06/21/2025
TRAILING VINES: It’s been a bit since I‘ve shared something here and when better with the official start of summer during Pollinator Week! I’ve been seeing this bounce around in my feed and couldn’t help but to share. It is absolutely true! But your tiny native garden could be the difference between survival and death for not only migrating butterflies. Other than the raw, elemental stuff like sun, soil, and water, our entire ecosystem here in New York is built on two things: plants and insects.

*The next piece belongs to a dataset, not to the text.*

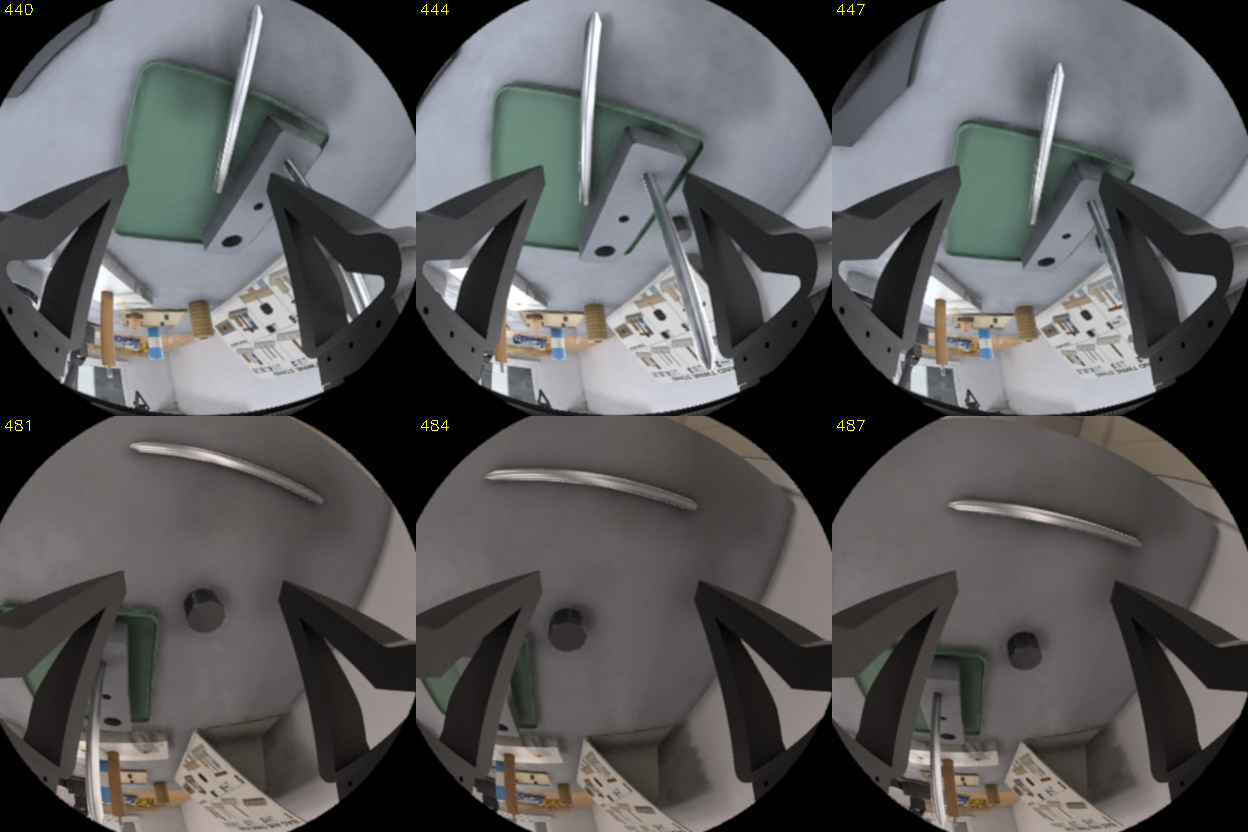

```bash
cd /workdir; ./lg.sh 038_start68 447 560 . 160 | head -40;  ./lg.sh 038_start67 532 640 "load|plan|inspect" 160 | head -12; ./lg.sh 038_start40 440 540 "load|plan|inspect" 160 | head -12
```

Few insects migrate. Many are year round residents that need untended (or at least lightly tended) spaces containing their host plants. They feed, reproduce, and they or their offspring over winter in the same space. Our native insects, unlike the much hated alien Japanese beetle and the emerald ash borer, have controls. Birds eat them. Frogs, toads, other insects, arachnids, small mammals, and more do as well. The whole pyramid starts there.
As I have noted many times, baby song birds are fed almost entirely soft bodied insects like caterpillars. No caterpillars, no baby birds and no birdsong to greet you on a sunny morning —which I am listening to now.
The best time to start native plant gardening? Twenty years ago. The next best time? Now. Start a native plant garden this summer! Learn about the insects, birds, etc. you are inviting in with those plants. Choose plants to encourage the species you like best, if you wish. And rethink lawns as blank canvas for a new garden! Rethink what successful gardening looks like. Rethink insects. Bugs aren’t icky. They are needed and necessary neighbors.
Experienced flooding this week? Add more trees and shrubs. They too are key insect host plants and they provide a lot of storm water control. Put in rain gardens to help slow rain water and let it infiltrate into the ground. Pollinators like rain gardens too. Sure, climate change caused extreme weather events are going to be difficult to handle. But if EVERYONE was adding more trees, shrubs, and managing the water that falls onto their properties, those impacts would be diminished.
So start today planning your next and probably most important garden!